El infrarrealismo fue una ética de vida, un estoicismo combativo que Bolaño concentraba en ese “dejarlo todo nuevamente y lanzarse a la calle”. Porque su movimiento más que contracultural era acultural. Huérfanos de una estructura editorial que les acogiera, se sentían vástagos de los grandes anarquistas literarios. Su malvivir escribiendo hasta perder la salud era un sabotaje, un asalto a la cerrazón del establishment literario. Pretendían acabar con todos los mandarines del oficialismo, abrir un agujero negro en la cima de su jerarquía e ir incluso más allá. De nuevo, Bolaño era quien mejor teorizaba su revuelta contra toda teorización:

“como me dijo Saint-Just en un sueño que tuve hace tiempo: hasta las cabezas de los aristócratas nos pueden servir de armas. […] Los infrarrealistas dicen: vamos a meternos de cabeza en todas las trabas humanas, de modo tal que las cosas empiecen a moverse dentro de uno mismo, una visión alucinante del hombre”

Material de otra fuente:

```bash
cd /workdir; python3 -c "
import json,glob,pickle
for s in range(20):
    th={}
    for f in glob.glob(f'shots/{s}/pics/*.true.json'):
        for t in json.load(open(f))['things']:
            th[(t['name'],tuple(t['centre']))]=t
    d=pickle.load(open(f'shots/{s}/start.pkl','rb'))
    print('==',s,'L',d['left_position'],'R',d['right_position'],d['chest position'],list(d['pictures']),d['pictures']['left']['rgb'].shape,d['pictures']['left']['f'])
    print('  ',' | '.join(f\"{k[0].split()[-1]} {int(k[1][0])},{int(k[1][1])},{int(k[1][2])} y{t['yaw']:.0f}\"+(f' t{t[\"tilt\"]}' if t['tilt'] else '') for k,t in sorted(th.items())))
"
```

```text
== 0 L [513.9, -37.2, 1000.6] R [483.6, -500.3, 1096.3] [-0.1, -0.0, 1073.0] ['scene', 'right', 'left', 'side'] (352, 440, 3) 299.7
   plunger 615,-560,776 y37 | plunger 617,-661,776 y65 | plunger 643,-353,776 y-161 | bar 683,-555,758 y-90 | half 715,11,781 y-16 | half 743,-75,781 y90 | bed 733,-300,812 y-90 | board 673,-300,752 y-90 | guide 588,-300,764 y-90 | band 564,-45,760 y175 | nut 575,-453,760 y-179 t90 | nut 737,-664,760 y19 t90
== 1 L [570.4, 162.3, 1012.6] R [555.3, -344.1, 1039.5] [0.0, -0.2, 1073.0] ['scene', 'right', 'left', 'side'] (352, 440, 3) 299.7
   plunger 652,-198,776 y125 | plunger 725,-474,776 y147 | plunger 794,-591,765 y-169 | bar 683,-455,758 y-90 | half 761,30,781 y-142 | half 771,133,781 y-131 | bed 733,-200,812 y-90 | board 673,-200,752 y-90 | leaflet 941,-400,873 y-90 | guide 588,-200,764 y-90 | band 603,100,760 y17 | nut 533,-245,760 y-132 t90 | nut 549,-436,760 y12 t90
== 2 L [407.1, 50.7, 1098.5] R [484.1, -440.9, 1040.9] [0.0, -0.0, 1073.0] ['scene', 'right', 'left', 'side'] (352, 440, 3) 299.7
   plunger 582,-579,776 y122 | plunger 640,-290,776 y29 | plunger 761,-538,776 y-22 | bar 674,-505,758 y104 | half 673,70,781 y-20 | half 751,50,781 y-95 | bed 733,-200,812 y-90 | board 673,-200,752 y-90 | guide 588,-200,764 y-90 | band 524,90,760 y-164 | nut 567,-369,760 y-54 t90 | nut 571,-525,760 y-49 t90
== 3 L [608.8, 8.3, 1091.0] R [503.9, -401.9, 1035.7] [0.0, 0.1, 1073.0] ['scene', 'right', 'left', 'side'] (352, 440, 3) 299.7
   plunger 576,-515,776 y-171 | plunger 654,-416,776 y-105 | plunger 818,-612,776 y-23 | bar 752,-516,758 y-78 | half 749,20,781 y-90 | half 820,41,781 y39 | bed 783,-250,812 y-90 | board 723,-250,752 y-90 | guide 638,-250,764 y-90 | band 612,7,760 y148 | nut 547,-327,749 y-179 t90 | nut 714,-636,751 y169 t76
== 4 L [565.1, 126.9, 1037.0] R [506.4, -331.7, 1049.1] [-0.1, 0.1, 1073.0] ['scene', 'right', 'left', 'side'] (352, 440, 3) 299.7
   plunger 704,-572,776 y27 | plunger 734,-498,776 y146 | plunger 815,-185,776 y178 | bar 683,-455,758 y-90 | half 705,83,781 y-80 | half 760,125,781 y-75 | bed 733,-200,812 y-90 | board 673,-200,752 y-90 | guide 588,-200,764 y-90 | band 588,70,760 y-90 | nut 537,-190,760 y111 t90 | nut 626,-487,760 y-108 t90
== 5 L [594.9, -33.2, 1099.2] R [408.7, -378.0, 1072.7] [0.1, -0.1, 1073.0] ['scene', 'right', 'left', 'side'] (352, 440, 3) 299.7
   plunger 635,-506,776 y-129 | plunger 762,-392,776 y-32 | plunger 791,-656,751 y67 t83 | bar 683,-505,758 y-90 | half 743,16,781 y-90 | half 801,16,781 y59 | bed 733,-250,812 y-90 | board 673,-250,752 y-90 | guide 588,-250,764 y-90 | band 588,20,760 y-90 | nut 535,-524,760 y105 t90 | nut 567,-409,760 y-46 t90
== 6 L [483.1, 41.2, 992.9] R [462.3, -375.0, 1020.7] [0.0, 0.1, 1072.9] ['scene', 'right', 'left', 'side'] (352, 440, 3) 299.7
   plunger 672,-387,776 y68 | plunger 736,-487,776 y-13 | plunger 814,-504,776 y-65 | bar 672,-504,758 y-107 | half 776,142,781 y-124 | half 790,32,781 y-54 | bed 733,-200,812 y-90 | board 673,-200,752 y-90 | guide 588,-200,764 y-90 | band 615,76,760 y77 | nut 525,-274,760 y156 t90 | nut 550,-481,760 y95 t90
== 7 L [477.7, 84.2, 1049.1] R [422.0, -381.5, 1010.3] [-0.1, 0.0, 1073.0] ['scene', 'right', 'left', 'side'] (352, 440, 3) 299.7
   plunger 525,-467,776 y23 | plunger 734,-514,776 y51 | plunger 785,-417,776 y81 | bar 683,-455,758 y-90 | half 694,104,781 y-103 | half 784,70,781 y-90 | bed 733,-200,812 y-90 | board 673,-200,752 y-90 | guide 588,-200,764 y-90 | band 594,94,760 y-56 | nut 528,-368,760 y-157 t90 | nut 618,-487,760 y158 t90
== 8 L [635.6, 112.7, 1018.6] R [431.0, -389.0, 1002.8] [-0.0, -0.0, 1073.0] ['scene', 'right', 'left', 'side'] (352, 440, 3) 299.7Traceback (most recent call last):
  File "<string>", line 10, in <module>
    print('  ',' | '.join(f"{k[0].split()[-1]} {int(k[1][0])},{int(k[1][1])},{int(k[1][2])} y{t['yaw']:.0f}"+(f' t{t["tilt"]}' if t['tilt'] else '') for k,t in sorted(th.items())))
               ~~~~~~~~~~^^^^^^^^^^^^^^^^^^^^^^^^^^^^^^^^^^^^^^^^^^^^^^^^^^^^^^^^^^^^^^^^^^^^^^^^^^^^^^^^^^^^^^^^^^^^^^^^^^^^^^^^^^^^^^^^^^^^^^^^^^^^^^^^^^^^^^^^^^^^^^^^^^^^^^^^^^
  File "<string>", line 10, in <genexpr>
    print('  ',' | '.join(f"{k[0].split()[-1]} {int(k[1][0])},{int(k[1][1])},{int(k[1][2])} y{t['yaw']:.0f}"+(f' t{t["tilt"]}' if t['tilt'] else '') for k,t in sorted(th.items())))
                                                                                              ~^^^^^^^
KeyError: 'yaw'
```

 No hacer un oficio del arte

Lejos de esa retórica jacobina e inflamada, ante nosotros estaba un grupo de viejos amigos. Un “nogrupo”, como afirmaba Anaya, que, pese a la reticencia de reconocerlo abiertamente, habían terminado publicando sus textos, haciendo —con mayor o menor fortuna— carrera de poeta, novelista o crítico literario.

Sin embargo, uno de los ejes fundamentales del movimiento era su oposición a romper con el binomio vida/escritura, su negativa a servirse de la poesía como un medio para vivir. No iban a plegarse a Carlos Monsiváis, quien afirmaba que “vivir fuera del presupuesto es vivir en el error”.

Pero Mario Santiago, verdadero epicentro de lo infra, siempre había vivido en el error, y resumía su oposición a la profesionalización de la poesía en dos versos:

“¿Qué proponemos?

No hacer un oficio del arte”

No se trata de evidenciar las contradicciones de un grupo que, de hecho, se había caracterizado por hacer bandera de lo paradójico y lo inclasificable, sino de preguntarse qué sentido tiene hoy una escritura a la contra, que pretenda habitar la violencia de los márgenes.

En el contexto actual de la supuesta democratización que trajo consigo la revolución digital, y en un momento de fragmentación editorial que ha permitido la eclosión de un ecosistema de sellos de poesía independientes, ¿dónde quedan los márgenes? ¿Contra quién hay que vivir la poesía? ¿Qué cabezas han de cortarse?

Pensemos en la polémica que rodeó la publicación del artículo del poeta Unai Velasco, ’ 50 kilos de adolescencia, 200 gramos de internet‘, así como en la repuesta del también escritor Vicente Monroy. Ya sea arte o simulacro, boom o florecimiento, la realidad es que la retórica vanguardista y el malditismo de los excluidos difícilmente puede vertebrar un movimiento. Incluso la Alt Lit se diluyó en un panorama donde ser la alternativa ya no tenía sentido alguno.

Lo que nos enseñaron Ulises Lima y Arturo Belano fue que la poesía no se escribía, ni se publicaba: que la poesía era una investigación y quizá un viaje. La enseñanza que nos legó Papasquiaro era que se escribía con la carne y en la carne: “ poemas que ya no necesitan escribirse / sino en el juego mismo / que se revuelca en el paréntesis alado / de tus vísceras.”

Los infrarrealistas fueron devorados por los detectives salvajes, sí.

Lima y Belano lograron representar con pureza química el ideal que ellos defendían. Pero la promesa de esa unión mística entre vida y poesía es precisamente la que todavía hoy pueden reivindicar los miembros y seguidores del movimiento. Da igual que se haya tornado innecesario blandir ese ideal contra una cultura de Estado: importa mantener encendida la llama de Mario Santiago, el espíritu de su lucha.

Quizá fue Rubén Medina, impulsor de la antología Perros habitados por voces del desierto, quien mejor resumió la necesidad de persistir en ese espíritu: “ seguir conectado al infrarrealismo es una ruta ética, es tratar de no acabar convertido en un hijo de puta”.

¿Todavía necesitamos a los detectives salvajes?